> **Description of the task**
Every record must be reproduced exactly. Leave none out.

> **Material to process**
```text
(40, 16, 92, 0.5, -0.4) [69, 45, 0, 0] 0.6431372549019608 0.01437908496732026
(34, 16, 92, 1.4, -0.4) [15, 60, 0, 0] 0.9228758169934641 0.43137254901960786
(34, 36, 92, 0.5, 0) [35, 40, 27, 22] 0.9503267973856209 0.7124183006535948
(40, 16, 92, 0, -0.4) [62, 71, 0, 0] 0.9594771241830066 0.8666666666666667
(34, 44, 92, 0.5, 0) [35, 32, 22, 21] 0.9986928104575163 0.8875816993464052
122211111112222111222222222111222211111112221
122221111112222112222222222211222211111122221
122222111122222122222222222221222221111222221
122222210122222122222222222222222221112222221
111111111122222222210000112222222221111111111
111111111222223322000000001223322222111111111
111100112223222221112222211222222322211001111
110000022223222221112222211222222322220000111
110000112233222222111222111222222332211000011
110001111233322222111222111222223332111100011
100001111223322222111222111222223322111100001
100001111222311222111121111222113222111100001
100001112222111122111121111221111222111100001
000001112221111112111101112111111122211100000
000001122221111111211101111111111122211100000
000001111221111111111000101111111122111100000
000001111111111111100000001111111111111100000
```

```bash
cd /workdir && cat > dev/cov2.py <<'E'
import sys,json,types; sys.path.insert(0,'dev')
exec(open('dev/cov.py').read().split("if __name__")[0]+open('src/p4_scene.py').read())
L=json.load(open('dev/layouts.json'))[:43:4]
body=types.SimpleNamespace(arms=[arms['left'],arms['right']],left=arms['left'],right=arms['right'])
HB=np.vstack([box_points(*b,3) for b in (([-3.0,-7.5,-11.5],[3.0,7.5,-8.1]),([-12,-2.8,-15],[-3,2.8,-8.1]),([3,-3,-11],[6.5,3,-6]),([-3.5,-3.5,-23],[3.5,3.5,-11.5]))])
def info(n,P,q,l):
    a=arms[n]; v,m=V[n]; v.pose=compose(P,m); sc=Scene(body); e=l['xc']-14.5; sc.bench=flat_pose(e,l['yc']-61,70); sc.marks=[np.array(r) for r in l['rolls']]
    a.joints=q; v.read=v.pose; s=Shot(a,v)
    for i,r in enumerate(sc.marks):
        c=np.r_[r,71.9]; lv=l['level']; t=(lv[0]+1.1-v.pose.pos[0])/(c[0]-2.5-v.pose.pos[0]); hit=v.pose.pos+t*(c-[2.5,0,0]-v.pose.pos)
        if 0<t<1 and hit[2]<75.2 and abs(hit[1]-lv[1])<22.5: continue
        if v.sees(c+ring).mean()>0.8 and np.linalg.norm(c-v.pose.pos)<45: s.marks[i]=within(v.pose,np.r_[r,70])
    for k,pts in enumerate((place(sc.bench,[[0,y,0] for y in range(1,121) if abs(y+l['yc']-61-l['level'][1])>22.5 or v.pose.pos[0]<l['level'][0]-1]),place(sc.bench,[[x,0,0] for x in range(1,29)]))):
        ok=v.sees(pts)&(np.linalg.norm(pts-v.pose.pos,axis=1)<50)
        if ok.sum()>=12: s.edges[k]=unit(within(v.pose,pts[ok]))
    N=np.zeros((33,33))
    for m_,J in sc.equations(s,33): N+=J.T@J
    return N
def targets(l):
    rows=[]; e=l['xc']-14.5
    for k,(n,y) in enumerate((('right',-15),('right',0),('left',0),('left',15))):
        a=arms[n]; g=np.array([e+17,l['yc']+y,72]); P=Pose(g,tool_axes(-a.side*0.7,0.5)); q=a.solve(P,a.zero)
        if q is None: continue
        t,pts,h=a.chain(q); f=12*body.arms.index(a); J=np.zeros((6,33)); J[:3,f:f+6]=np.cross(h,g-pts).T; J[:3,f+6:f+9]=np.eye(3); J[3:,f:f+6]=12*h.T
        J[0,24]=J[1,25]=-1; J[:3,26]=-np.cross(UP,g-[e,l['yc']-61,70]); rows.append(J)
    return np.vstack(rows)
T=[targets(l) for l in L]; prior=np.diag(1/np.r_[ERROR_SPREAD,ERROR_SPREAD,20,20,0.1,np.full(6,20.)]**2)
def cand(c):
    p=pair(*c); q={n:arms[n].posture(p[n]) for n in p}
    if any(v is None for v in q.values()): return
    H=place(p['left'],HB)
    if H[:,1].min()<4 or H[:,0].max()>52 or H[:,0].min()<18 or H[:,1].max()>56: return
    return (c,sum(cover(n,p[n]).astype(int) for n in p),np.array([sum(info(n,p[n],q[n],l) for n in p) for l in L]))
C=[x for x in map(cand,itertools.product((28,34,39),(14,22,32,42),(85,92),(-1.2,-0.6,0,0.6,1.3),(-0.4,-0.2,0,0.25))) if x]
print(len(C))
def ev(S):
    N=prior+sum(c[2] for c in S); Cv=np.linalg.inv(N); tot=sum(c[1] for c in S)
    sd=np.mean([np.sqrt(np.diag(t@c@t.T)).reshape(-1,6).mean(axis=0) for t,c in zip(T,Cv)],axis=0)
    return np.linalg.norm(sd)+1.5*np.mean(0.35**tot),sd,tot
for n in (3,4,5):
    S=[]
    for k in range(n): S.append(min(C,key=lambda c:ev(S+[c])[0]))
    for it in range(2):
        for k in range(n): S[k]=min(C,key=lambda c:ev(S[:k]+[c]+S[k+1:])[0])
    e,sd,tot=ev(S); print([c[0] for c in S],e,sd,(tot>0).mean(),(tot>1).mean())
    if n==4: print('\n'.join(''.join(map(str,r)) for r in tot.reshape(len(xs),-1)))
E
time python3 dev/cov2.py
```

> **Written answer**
```text
(40, 16, 92, 0.5, -0.4) [69, 45, 0, 0] 0.6431372549019608 0.01437908496732026
(34, 16, 92, 1.4, -0.4) [15, 60, 0, 0] 0.9228758169934641 0.43137254901960786
(34, 36, 92, 0.5, 0) [35, 40, 27, 22] 0.9503267973856209 0.7124183006535948
(40, 16, 92, 0, -0.4) [62, 71, 0, 0] 0.9594771241830066 0.8666666666666667
(34, 44, 92, 0.5, 0) [35, 32, 22, 21] 0.9986928104575163 0.8875816993464052
122211111112222111222222222111222211111112221
122221111112222112222222222211222211111122221
122222111122222122222222222221222221111222221
122222210122222122222222222222222221112222221
111111111122222222210000112222222221111111111
111111111222223322000000001223322222111111111
111100112223222221112222211222222322211001111
110000022223222221112222211222222322220000111
110000112233222222111222111222222332211000011
110001111233322222111222111222223332111100011
100001111223322222111222111222223322111100001
100001111222311222111121111222113222111100001
100001112222111122111121111221111222111100001
000001112221111112111101112111111122211100000
000001122221111111211101111111111122211100000
000001111221111111111000101111111122111100000
000001111111111111100000001111111111111100000
```

```bash
cd /workdir && cat > dev/cov2.py <<'E'
import sys,json,types; sys.path.insert(0,'dev')
exec(open('dev/cov.py').read().split("if __name__")[0]+open('src/p4_scene.py').read())
L=json.load(open('dev/layouts.json'))[:43:4]
body=types.SimpleNamespace(arms=[arms['left'],arms['right']],left=arms['left'],right=arms['right'])
HB=np.vstack([box_points(*b,3) for b in (([-3.0,-7.5,-11.5],[3.0,7.5,-8.1]),([-12,-2.8,-15],[-3,2.8,-8.1]),([3,-3,-11],[6.5,3,-6]),([-3.5,-3.5,-23],[3.5,3.5,-11.5]))])
def info(n,P,q,l):
    a=arms[n]; v,m=V[n]; v.pose=compose(P,m); sc=Scene(body); e=l['xc']-14.5; sc.bench=flat_pose(e,l['yc']-61,70); sc.marks=[np.array(r) for r in l['rolls']]
    a.joints=q; v.read=v.pose; s=Shot(a,v)
    for i,r in enumerate(sc.marks):
        c=np.r_[r,71.9]; lv=l['level']; t=(lv[0]+1.1-v.pose.pos[0])/(c[0]-2.5-v.pose.pos[0]); hit=v.pose.pos+t*(c-[2.5,0,0]-v.pose.pos)
        if 0<t<1 and hit[2]<75.2 and abs(hit[1]-lv[1])<22.5: continue
        if v.sees(c+ring).mean()>0.8 and np.linalg.norm(c-v.pose.pos)<45: s.marks[i]=within(v.pose,np.r_[r,70])
    for k,pts in enumerate((place(sc.bench,[[0,y,0] for y in range(1,121) if abs(y+l['yc']-61-l['level'][1])>22.5 or v.pose.pos[0]<l['level'][0]-1]),place(sc.bench,[[x,0,0] for x in range(1,29)]))):
        ok=v.sees(pts)&(np.linalg.norm(pts-v.pose.pos,axis=1)<50)
        if ok.sum()>=12: s.edges[k]=unit(within(v.pose,pts[ok]))
    N=np.zeros((33,33))
    for m_,J in sc.equations(s,33): N+=J.T@J
    return N
def targets(l):
    rows=[]; e=l['xc']-14.5
    for k,(n,y) in enumerate((('right',-15),('right',0),('left',0),('left',15))):
        a=arms[n]; g=np.array([e+17,l['yc']+y,72]); P=Pose(g,tool_axes(-a.side*0.7,0.5)); q=a.solve(P,a.zero)
        if q is None: continue
        t,pts,h=a.chain(q); f=12*body.arms.index(a); J=np.zeros((6,33)); J[:3,f:f+6]=np.cross(h,g-pts).T; J[:3,f+6:f+9]=np.eye(3); J[3:,f:f+6]=12*h.T
        J[0,24]=J[1,25]=-1; J[:3,26]=-np.cross(UP,g-[e,l['yc']-61,70]); rows.append(J)
    return np.vstack(rows)
T=[targets(l) for l in L]; prior=np.diag(1/np.r_[ERROR_SPREAD,ERROR_SPREAD,20,20,0.1,np.full(6,20.)]**2)
def cand(c):
    p=pair(*c); q={n:arms[n].posture(p[n]) for n in p}
    if any(v is None for v in q.values()): return
    H=place(p['left'],HB)
    if H[:,1].min()<4 or H[:,0].max()>52 or H[:,0].min()<18 or H[:,1].max()>56: return
    return (c,sum(cover(n,p[n]).astype(int) for n in p),np.array([sum(info(n,p[n],q[n],l) for n in p) for l in L]))
C=[x for x in map(cand,itertools.product((28,34,39),(14,22,32,42),(85,92),(-1.2,-0.6,0,0.6,1.3),(-0.4,-0.2,0,0.25))) if x]
print(len(C))
def ev(S):
    N=prior+sum(c[2] for c in S); Cv=np.linalg.inv(N); tot=sum(c[1] for c in S)
    sd=np.mean([np.sqrt(np.diag(t@c@t.T)).reshape(-1,6).mean(axis=0) for t,c in zip(T,Cv)],axis=0)
    return np.linalg.norm(sd)+1.5*np.mean(0.35**tot),sd,tot
for n in (3,4,5):
    S=[]
    for k in range(n): S.append(min(C,key=lambda c:ev(S+[c])[0]))
    for it in range(2):
        for k in range(n): S[k]=min(C,key=lambda c:ev(S[:k]+[c]+S[k+1:])[0])
    e,sd,tot=ev(S); print([c[0] for c in S],e,sd,(tot>0).mean(),(tot>1).mean())
    if n==4: print('\n'.join(''.join(map(str,r)) for r in tot.reshape(len(xs),-1)))
E
time python3 dev/cov2.py
```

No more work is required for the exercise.